Any business owner in California will tell you that there’s no feeling that compares to starting your own business. It’s an experience that’s both exciting and terrifying at the same time. On one hand, there’s the feeling of finally taking your destiny in your own hands and paving the path to your professional destiny. On the other hand, there’s the fear that you might skip a crucial step when starting your own business. One of these things is filing for an S corp.
The most popular business entities for a young company in California are Subchapter S Corporations (S-Corps) and Limited Liability Companies (LLCs). While similar in certain regards, they are different in other significant ones.
Depending on the type of business you run, you may or may not be able to file as one or the other.
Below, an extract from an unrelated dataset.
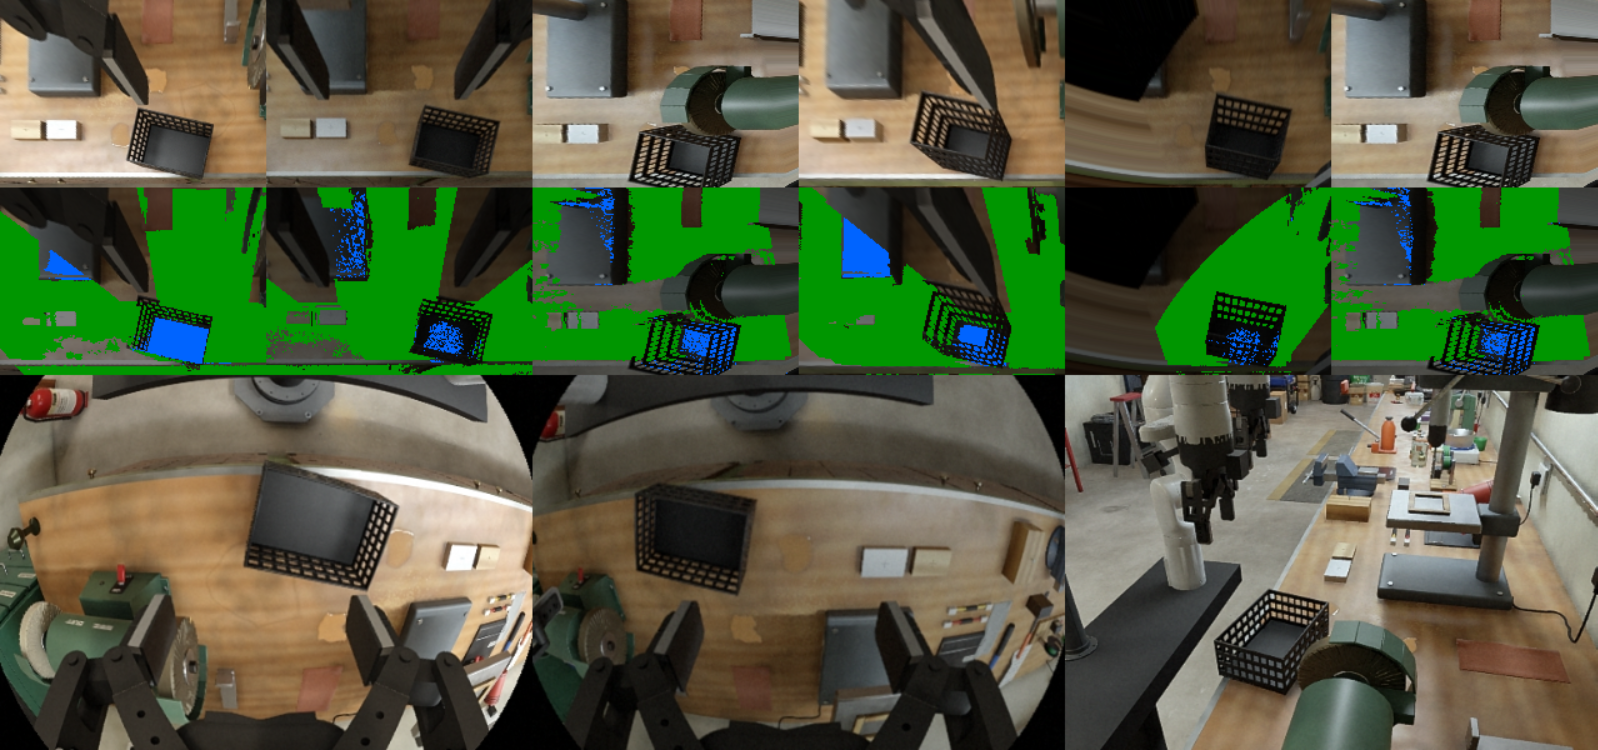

For example, a dentist, psychiatrist or psychologist in California cannot register as an LLC but has to be taxed as an S-Corporation instead.
To give you a better understanding of how and why you should register your professional business as an S-Corp in California, we spoke to the experts at David York’s Tax Service to give you this useful rundown.
What Constitutes A Professional Corporation In California
Any corporation formed in order to provide professional services in California can be considered a professional corporation. These include mainly those professions that require a state license including accountants, lawyers, dentists, veterinarians, pharmacists, psychologists, etc.
The professions that are required and eligible to form a professional corporation are:
- Language Pathologists
- Clinical Social Workers
- Dental Hygienists
- Physician Assistants
- Marriage and Family Therapists
How Is S-Corp Defined
Any corporation designated as a Subchapter S by the IRS is considered an S-Corp. You need to be recognized as a corporation in California before you can file for an S-Corp.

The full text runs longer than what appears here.